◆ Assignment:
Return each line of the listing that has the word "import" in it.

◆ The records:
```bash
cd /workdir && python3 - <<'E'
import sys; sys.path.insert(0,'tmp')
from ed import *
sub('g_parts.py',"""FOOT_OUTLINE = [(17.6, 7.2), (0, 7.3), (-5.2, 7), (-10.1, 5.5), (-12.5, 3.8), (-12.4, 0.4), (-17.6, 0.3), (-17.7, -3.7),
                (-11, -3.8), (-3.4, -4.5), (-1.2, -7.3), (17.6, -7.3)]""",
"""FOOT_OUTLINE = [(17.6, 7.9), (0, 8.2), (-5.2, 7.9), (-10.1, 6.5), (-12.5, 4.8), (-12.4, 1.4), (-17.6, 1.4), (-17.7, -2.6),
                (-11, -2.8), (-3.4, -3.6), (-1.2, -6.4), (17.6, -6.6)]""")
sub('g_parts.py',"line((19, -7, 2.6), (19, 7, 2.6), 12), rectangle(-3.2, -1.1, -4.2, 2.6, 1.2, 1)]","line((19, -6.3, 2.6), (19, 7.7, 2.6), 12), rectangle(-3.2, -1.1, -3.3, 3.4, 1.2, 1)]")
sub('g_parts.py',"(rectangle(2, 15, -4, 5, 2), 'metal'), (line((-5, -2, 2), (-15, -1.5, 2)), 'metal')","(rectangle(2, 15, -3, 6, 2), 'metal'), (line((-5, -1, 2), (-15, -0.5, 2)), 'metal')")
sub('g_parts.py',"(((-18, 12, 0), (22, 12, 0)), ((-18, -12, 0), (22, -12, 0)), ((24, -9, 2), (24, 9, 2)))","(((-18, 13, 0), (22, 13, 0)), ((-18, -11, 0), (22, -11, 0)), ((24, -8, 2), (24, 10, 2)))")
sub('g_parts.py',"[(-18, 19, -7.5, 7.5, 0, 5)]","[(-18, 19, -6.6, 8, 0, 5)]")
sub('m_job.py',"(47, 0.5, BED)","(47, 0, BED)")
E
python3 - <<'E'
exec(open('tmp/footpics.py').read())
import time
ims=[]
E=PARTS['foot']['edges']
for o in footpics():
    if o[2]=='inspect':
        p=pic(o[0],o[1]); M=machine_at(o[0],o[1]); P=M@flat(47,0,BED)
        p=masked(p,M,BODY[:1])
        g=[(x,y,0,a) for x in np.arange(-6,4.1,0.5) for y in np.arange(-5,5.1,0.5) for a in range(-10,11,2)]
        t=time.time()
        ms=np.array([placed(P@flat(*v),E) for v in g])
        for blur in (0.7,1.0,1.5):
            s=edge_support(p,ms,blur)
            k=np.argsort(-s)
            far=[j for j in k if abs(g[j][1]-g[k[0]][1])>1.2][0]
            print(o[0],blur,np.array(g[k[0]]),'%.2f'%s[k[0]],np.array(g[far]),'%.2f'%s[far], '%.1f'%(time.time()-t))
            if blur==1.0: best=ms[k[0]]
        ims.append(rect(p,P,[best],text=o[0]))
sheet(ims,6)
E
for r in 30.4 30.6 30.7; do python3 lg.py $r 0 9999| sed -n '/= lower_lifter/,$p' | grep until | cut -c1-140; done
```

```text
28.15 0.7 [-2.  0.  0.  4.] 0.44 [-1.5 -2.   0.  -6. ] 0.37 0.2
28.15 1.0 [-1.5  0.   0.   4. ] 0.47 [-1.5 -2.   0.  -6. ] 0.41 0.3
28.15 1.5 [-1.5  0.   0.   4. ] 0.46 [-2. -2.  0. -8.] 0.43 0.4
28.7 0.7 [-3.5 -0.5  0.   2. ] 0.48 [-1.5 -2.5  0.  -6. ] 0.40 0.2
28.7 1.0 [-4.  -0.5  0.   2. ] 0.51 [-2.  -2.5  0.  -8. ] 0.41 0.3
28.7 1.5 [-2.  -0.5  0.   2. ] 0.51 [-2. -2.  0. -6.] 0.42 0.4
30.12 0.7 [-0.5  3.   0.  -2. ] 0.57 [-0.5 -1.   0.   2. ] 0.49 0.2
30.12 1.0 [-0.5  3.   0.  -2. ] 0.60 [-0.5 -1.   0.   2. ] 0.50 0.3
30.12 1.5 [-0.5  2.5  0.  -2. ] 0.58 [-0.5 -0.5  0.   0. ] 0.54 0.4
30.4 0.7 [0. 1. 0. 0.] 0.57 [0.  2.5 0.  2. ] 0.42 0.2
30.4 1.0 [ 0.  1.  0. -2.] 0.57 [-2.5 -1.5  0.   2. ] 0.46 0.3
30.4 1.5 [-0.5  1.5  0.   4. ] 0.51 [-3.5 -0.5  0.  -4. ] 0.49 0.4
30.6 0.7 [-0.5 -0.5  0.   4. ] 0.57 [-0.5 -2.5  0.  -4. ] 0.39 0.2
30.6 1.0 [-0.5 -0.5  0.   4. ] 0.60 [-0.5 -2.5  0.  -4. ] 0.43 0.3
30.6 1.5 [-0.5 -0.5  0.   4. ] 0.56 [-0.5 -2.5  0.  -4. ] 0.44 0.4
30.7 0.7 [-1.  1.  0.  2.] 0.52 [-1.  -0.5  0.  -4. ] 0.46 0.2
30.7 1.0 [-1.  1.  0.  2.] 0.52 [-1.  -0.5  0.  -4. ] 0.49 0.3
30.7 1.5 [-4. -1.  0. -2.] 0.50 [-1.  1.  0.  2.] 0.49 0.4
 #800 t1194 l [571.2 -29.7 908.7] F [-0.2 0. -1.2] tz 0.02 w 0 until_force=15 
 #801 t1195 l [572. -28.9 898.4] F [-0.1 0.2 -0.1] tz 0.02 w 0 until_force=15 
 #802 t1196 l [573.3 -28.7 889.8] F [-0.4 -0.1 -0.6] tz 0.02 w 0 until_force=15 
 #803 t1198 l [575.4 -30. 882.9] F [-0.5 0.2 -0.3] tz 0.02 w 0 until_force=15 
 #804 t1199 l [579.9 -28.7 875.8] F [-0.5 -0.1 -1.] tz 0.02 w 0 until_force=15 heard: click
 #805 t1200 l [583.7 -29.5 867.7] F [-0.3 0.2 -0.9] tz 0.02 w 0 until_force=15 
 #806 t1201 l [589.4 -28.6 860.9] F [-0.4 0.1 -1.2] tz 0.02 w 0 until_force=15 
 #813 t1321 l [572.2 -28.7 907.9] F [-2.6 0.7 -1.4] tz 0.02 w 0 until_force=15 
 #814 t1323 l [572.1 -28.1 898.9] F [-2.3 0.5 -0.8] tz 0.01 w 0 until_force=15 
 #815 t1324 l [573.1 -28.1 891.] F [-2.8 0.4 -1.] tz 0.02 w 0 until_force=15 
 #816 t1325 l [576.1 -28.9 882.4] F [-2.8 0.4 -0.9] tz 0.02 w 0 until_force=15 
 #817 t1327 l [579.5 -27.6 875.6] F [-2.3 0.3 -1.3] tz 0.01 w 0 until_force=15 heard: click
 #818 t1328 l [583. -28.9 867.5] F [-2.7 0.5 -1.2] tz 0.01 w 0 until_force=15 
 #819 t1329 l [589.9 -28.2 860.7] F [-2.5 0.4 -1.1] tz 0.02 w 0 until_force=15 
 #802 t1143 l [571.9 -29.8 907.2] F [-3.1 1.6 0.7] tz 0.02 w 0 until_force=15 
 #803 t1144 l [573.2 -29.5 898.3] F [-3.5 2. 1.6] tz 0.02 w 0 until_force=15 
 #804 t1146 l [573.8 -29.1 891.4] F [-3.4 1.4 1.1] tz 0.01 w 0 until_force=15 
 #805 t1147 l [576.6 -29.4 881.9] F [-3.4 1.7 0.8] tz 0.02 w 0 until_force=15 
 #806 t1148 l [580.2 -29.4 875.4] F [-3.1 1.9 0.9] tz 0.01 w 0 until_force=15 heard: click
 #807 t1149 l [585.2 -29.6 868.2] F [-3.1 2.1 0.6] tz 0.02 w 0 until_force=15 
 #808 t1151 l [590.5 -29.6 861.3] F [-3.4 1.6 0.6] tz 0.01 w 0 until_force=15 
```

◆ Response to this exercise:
import sys; sys.path.insert(0,'tmp')
from ed import *
import time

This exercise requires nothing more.